Home > Earth, Ephemeris Program > 04/22/2019 – Ephemeris – Earth Day

04/22/2019 – Ephemeris – Earth Day

April 22, 2019

Ephemeris for Earth Day, Monday, April 22nd. Today the Sun will be up for 13 hours and 49 minutes, setting at 8:36, and it will rise tomorrow at 6:45. The Moon, 3 days past full, will rise at 12:24 tomorrow morning.

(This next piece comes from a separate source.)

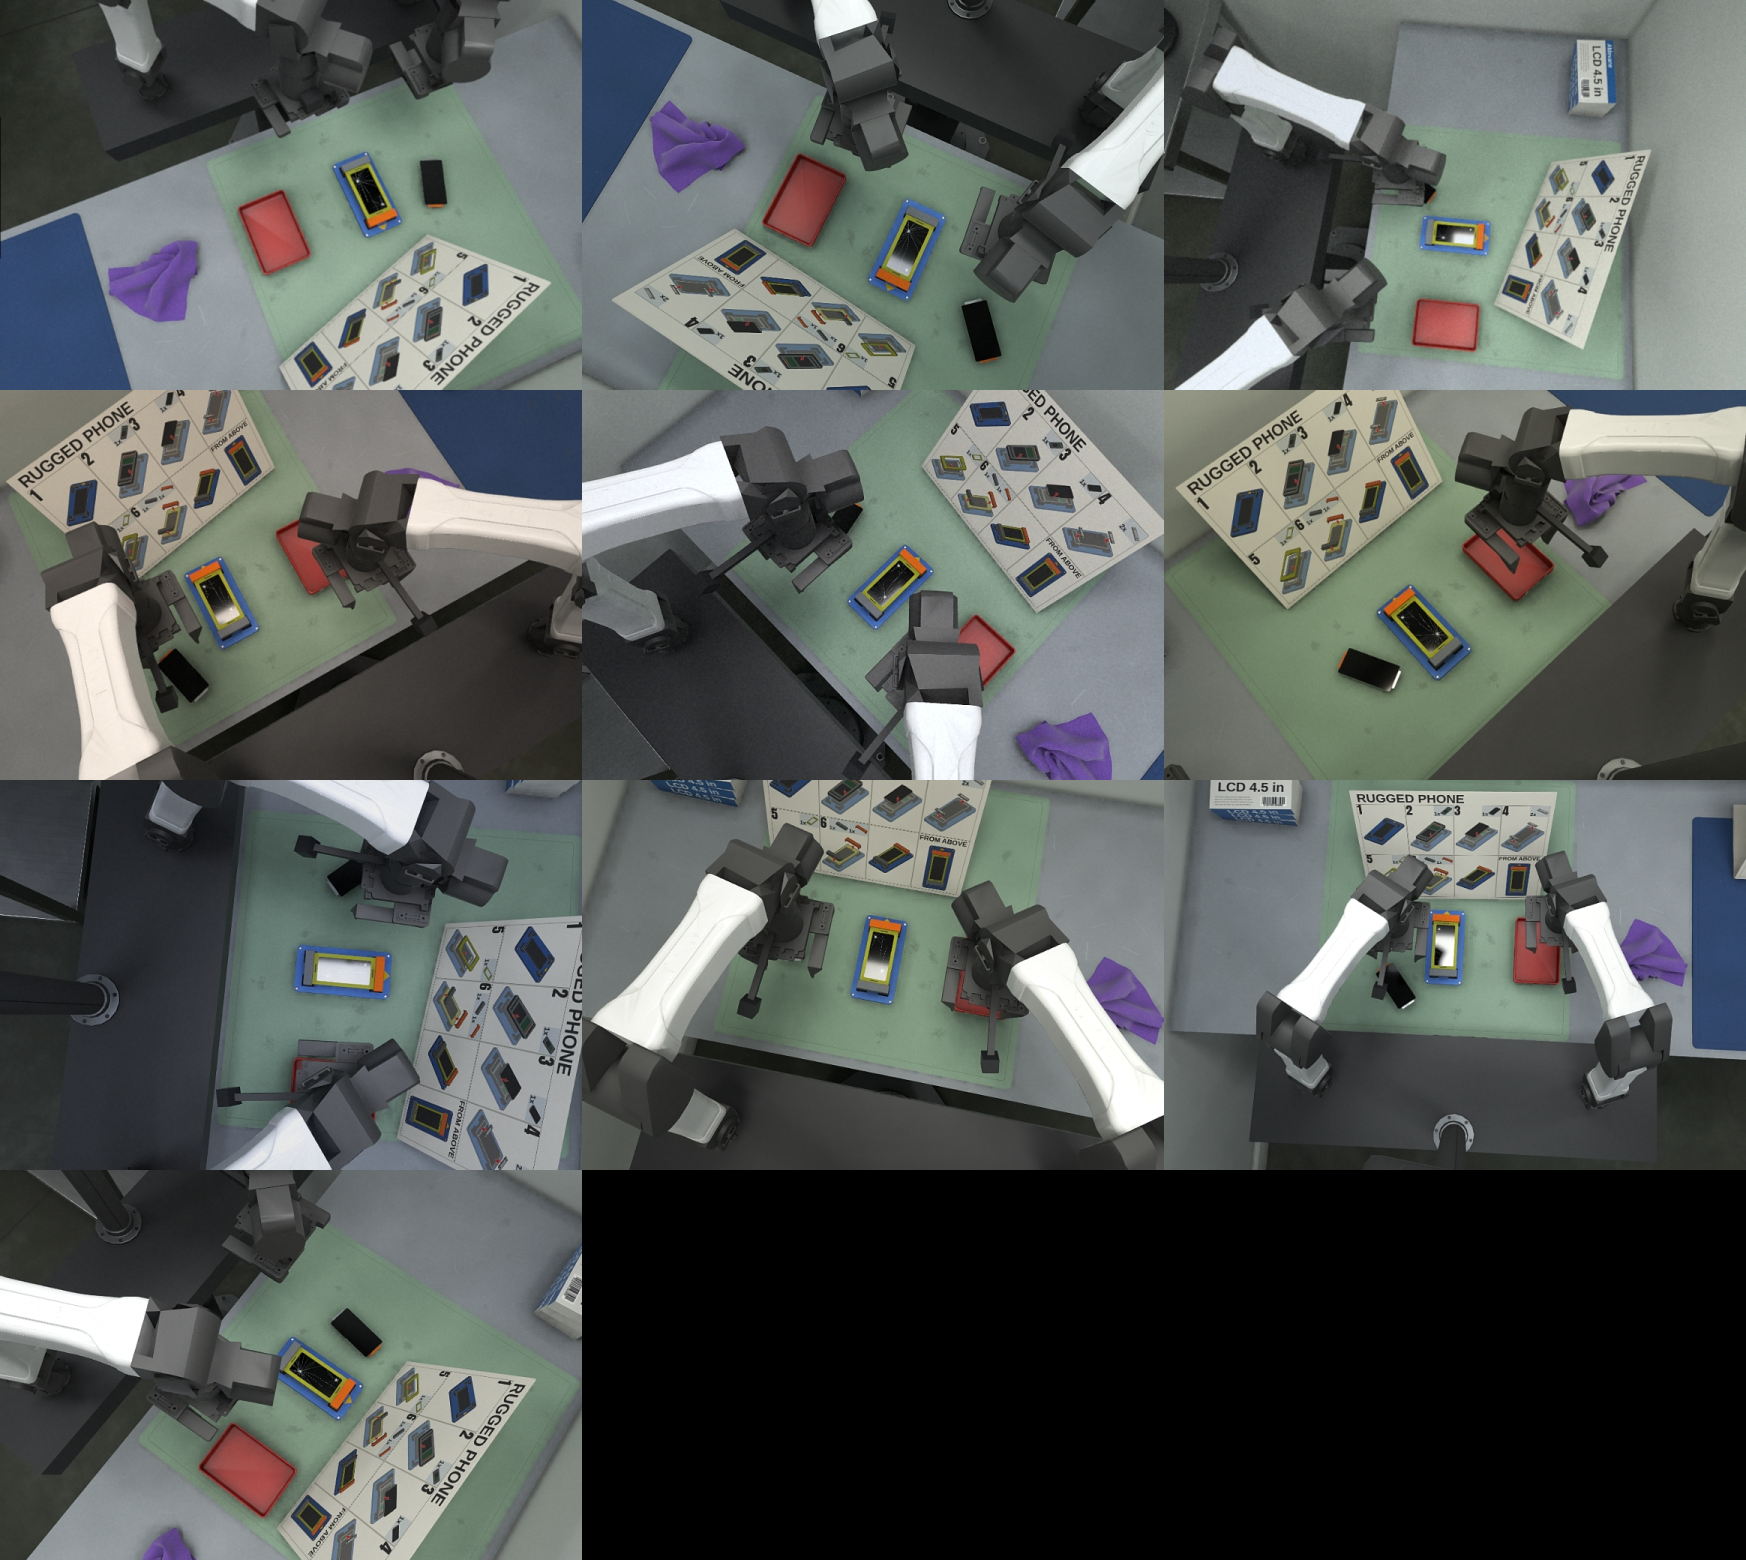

A good slogan for this Earth Day or any day is “Support your local planet.” As an amateur astronomer I look around the solar system at all the habitable planets. The Earth is it. Mars may be terraformed at great expense, that is made more earth-like. There may be life in the oceans of Jupiter’s moon Europa, or Saturn’s Enceladus, but they are not habitable for us. Terraforming (stopping and reversing climate change)  the Earth would be the easiest and much more practical. One look at our nearest neighbor Venus will show us our fate, hopefully in billions of years from now, a hell hole of heat and a crushing atmosphere. Our job is push-off that day as far as we can, and keep the Earth a blue-green oasis in the solar system.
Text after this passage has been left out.